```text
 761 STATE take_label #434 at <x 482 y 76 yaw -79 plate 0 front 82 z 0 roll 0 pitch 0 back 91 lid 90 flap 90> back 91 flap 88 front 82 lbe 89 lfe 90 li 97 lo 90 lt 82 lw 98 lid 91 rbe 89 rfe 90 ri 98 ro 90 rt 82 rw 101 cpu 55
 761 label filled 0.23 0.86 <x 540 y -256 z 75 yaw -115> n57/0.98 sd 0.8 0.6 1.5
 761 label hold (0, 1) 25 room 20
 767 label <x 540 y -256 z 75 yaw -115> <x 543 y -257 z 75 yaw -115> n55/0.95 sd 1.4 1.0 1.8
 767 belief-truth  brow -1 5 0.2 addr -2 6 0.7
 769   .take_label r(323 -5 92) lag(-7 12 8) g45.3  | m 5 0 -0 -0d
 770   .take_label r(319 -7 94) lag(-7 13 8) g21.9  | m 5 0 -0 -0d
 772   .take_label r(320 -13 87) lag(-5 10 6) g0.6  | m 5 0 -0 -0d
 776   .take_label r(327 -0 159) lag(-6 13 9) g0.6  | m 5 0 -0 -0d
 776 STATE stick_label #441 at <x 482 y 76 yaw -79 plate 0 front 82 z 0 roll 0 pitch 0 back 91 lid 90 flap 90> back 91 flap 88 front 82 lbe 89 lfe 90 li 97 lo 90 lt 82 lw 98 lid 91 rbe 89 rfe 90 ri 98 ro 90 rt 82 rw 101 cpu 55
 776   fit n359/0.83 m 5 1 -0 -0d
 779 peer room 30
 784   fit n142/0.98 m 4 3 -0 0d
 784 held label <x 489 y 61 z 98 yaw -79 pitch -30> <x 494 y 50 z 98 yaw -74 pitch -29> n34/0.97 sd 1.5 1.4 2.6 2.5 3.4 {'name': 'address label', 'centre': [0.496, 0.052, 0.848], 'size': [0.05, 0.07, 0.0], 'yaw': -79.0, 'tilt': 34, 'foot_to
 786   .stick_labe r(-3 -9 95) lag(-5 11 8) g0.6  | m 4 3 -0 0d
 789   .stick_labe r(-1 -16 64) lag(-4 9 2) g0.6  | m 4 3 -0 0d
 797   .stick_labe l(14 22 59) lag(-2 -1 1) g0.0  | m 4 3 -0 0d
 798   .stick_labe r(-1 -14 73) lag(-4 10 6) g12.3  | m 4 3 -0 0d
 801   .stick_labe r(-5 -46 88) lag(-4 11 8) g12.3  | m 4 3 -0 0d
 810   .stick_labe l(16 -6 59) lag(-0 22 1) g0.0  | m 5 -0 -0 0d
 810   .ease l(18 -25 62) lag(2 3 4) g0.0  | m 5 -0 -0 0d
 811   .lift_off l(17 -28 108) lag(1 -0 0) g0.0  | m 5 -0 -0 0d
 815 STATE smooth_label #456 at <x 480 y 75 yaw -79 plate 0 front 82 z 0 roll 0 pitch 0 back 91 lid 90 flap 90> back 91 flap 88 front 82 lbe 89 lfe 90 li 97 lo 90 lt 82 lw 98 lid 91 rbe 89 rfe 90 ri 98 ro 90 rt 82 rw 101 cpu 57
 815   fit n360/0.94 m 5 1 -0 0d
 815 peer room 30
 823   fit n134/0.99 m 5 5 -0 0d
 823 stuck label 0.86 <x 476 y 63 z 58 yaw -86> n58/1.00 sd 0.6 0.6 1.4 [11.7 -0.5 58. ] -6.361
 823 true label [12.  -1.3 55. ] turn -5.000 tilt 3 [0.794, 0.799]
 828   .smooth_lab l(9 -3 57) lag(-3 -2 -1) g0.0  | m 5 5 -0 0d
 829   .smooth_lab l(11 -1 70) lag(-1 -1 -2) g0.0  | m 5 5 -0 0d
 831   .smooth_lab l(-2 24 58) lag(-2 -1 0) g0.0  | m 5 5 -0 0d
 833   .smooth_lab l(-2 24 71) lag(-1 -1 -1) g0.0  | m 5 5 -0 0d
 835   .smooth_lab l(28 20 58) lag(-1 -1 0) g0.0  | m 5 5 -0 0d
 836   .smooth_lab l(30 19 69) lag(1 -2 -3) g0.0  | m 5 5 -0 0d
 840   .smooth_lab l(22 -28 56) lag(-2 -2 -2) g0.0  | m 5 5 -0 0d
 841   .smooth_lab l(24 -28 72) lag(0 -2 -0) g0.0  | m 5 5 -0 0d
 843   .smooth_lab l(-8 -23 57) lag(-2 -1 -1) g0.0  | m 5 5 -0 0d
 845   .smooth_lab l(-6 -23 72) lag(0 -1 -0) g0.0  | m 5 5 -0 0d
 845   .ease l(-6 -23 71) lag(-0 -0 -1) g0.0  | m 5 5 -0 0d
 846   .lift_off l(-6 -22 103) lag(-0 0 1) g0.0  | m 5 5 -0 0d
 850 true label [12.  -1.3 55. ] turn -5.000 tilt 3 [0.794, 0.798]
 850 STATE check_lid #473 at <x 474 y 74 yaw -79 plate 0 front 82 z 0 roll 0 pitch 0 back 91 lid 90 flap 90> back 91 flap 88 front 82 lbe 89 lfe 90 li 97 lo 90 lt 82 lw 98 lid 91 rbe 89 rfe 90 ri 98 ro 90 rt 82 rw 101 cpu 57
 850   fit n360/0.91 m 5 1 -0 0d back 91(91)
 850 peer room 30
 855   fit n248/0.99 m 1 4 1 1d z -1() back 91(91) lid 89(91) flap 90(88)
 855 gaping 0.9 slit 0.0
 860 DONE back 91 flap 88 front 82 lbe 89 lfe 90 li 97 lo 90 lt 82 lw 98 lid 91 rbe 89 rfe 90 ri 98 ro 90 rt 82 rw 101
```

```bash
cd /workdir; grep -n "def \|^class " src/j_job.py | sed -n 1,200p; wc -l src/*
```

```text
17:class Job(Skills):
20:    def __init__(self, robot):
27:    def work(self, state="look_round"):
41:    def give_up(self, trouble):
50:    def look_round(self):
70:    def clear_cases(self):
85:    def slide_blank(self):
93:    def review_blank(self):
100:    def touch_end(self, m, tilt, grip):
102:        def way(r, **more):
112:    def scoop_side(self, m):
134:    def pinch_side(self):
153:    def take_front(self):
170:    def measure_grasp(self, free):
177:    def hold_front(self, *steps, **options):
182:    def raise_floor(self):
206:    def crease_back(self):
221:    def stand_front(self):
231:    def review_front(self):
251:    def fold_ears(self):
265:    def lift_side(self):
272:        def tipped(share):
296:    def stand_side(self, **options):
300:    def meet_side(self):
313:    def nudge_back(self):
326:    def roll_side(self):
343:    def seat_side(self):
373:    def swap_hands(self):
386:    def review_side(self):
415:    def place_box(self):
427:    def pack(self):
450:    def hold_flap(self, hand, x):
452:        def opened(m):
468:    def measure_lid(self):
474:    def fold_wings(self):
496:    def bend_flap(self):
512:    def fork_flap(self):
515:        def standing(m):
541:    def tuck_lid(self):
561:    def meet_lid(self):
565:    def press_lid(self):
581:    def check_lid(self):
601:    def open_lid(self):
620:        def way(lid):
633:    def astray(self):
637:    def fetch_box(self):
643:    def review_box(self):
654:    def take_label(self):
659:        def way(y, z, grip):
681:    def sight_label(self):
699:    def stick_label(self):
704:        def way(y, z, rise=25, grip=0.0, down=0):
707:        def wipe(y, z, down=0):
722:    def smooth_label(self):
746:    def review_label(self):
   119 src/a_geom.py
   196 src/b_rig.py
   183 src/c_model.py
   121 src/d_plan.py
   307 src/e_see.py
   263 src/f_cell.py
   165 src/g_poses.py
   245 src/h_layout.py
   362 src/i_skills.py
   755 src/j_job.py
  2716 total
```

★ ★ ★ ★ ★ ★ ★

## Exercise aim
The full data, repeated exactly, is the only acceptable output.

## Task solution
```text
 761 STATE take_label #434 at <x 482 y 76 yaw -79 plate 0 front 82 z 0 roll 0 pitch 0 back 91 lid 90 flap 90> back 91 flap 88 front 82 lbe 89 lfe 90 li 97 lo 90 lt 82 lw 98 lid 91 rbe 89 rfe 90 ri 98 ro 90 rt 82 rw 101 cpu 55
 761 label filled 0.23 0.86 <x 540 y -256 z 75 yaw -115> n57/0.98 sd 0.8 0.6 1.5
 761 label hold (0, 1) 25 room 20
 767 label <x 540 y -256 z 75 yaw -115> <x 543 y -257 z 75 yaw -115> n55/0.95 sd 1.4 1.0 1.8
 767 belief-truth  brow -1 5 0.2 addr -2 6 0.7
 769   .take_label r(323 -5 92) lag(-7 12 8) g45.3  | m 5 0 -0 -0d
 770   .take_label r(319 -7 94) lag(-7 13 8) g21.9  | m 5 0 -0 -0d
 772   .take_label r(320 -13 87) lag(-5 10 6) g0.6  | m 5 0 -0 -0d
 776   .take_label r(327 -0 159) lag(-6 13 9) g0.6  | m 5 0 -0 -0d
 776 STATE stick_label #441 at <x 482 y 76 yaw -79 plate 0 front 82 z 0 roll 0 pitch 0 back 91 lid 90 flap 90> back 91 flap 88 front 82 lbe 89 lfe 90 li 97 lo 90 lt 82 lw 98 lid 91 rbe 89 rfe 90 ri 98 ro 90 rt 82 rw 101 cpu 55
 776   fit n359/0.83 m 5 1 -0 -0d
 779 peer room 30
 784   fit n142/0.98 m 4 3 -0 0d
 784 held label <x 489 y 61 z 98 yaw -79 pitch -30> <x 494 y 50 z 98 yaw -74 pitch -29> n34/0.97 sd 1.5 1.4 2.6 2.5 3.4 {'name': 'address label', 'centre': [0.496, 0.052, 0.848], 'size': [0.05, 0.07, 0.0], 'yaw': -79.0, 'tilt': 34, 'foot_to
 786   .stick_labe r(-3 -9 95) lag(-5 11 8) g0.6  | m 4 3 -0 0d
 789   .stick_labe r(-1 -16 64) lag(-4 9 2) g0.6  | m 4 3 -0 0d
 797   .stick_labe l(14 22 59) lag(-2 -1 1) g0.0  | m 4 3 -0 0d
 798   .stick_labe r(-1 -14 73) lag(-4 10 6) g12.3  | m 4 3 -0 0d
 801   .stick_labe r(-5 -46 88) lag(-4 11 8) g12.3  | m 4 3 -0 0d
 810   .stick_labe l(16 -6 59) lag(-0 22 1) g0.0  | m 5 -0 -0 0d
 810   .ease l(18 -25 62) lag(2 3 4) g0.0  | m 5 -0 -0 0d
 811   .lift_off l(17 -28 108) lag(1 -0 0) g0.0  | m 5 -0 -0 0d
 815 STATE smooth_label #456 at <x 480 y 75 yaw -79 plate 0 front 82 z 0 roll 0 pitch 0 back 91 lid 90 flap 90> back 91 flap 88 front 82 lbe 89 lfe 90 li 97 lo 90 lt 82 lw 98 lid 91 rbe 89 rfe 90 ri 98 ro 90 rt 82 rw 101 cpu 57
 815   fit n360/0.94 m 5 1 -0 0d
 815 peer room 30
 823   fit n134/0.99 m 5 5 -0 0d
 823 stuck label 0.86 <x 476 y 63 z 58 yaw -86> n58/1.00 sd 0.6 0.6 1.4 [11.7 -0.5 58. ] -6.361
 823 true label [12.  -1.3 55. ] turn -5.000 tilt 3 [0.794, 0.799]
 828   .smooth_lab l(9 -3 57) lag(-3 -2 -1) g0.0  | m 5 5 -0 0d
 829   .smooth_lab l(11 -1 70) lag(-1 -1 -2) g0.0  | m 5 5 -0 0d
 831   .smooth_lab l(-2 24 58) lag(-2 -1 0) g0.0  | m 5 5 -0 0d
 833   .smooth_lab l(-2 24 71) lag(-1 -1 -1) g0.0  | m 5 5 -0 0d
 835   .smooth_lab l(28 20 58) lag(-1 -1 0) g0.0  | m 5 5 -0 0d
 836   .smooth_lab l(30 19 69) lag(1 -2 -3) g0.0  | m 5 5 -0 0d
 840   .smooth_lab l(22 -28 56) lag(-2 -2 -2) g0.0  | m 5 5 -0 0d
 841   .smooth_lab l(24 -28 72) lag(0 -2 -0) g0.0  | m 5 5 -0 0d
 843   .smooth_lab l(-8 -23 57) lag(-2 -1 -1) g0.0  | m 5 5 -0 0d
 845   .smooth_lab l(-6 -23 72) lag(0 -1 -0) g0.0  | m 5 5 -0 0d
 845   .ease l(-6 -23 71) lag(-0 -0 -1) g0.0  | m 5 5 -0 0d
 846   .lift_off l(-6 -22 103) lag(-0 0 1) g0.0  | m 5 5 -0 0d
 850 true label [12.  -1.3 55. ] turn -5.000 tilt 3 [0.794, 0.798]
 850 STATE check_lid #473 at <x 474 y 74 yaw -79 plate 0 front 82 z 0 roll 0 pitch 0 back 91 lid 90 flap 90> back 91 flap 88 front 82 lbe 89 lfe 90 li 97 lo 90 lt 82 lw 98 lid 91 rbe 89 rfe 90 ri 98 ro 90 rt 82 rw 101 cpu 57
 850   fit n360/0.91 m 5 1 -0 0d back 91(91)
 850 peer room 30
 855   fit n248/0.99 m 1 4 1 1d z -1() back 91(91) lid 89(91) flap 90(88)
 855 gaping 0.9 slit 0.0
 860 DONE back 91 flap 88 front 82 lbe 89 lfe 90 li 97 lo 90 lt 82 lw 98 lid 91 rbe 89 rfe 90 ri 98 ro 90 rt 82 rw 101
```

```bash
cd /workdir; grep -n "def \|^class " src/j_job.py | sed -n 1,200p; wc -l src/*
```

```text
17:class Job(Skills):
20:    def __init__(self, robot):
27:    def work(self, state="look_round"):
41:    def give_up(self, trouble):
50:    def look_round(self):
70:    def clear_cases(self):
85:    def slide_blank(self):
93:    def review_blank(self):
100:    def touch_end(self, m, tilt, grip):
102:        def way(r, **more):
112:    def scoop_side(self, m):
134:    def pinch_side(self):
153:    def take_front(self):
170:    def measure_grasp(self, free):
177:    def hold_front(self, *steps, **options):
182:    def raise_floor(self):
206:    def crease_back(self):
221:    def stand_front(self):
231:    def review_front(self):
251:    def fold_ears(self):
265:    def lift_side(self):
272:        def tipped(share):
296:    def stand_side(self, **options):
300:    def meet_side(self):
313:    def nudge_back(self):
326:    def roll_side(self):
343:    def seat_side(self):
373:    def swap_hands(self):
386:    def review_side(self):
415:    def place_box(self):
427:    def pack(self):
450:    def hold_flap(self, hand, x):
452:        def opened(m):
468:    def measure_lid(self):
474:    def fold_wings(self):
496:    def bend_flap(self):
512:    def fork_flap(self):
515:        def standing(m):
541:    def tuck_lid(self):
561:    def meet_lid(self):
565:    def press_lid(self):
581:    def check_lid(self):
601:    def open_lid(self):
620:        def way(lid):
633:    def astray(self):
637:    def fetch_box(self):
643:    def review_box(self):
654:    def take_label(self):
659:        def way(y, z, grip):
681:    def sight_label(self):
699:    def stick_label(self):
704:        def way(y, z, rise=25, grip=0.0, down=0):
707:        def wipe(y, z, down=0):
722:    def smooth_label(self):
746:    def review_label(self):
   119 src/a_geom.py
   196 src/b_rig.py
   183 src/c_model.py
   121 src/d_plan.py
   307 src/e_see.py
   263 src/f_cell.py
   165 src/g_poses.py
   245 src/h_layout.py
   362 src/i_skills.py
   755 src/j_job.py
  2716 total
```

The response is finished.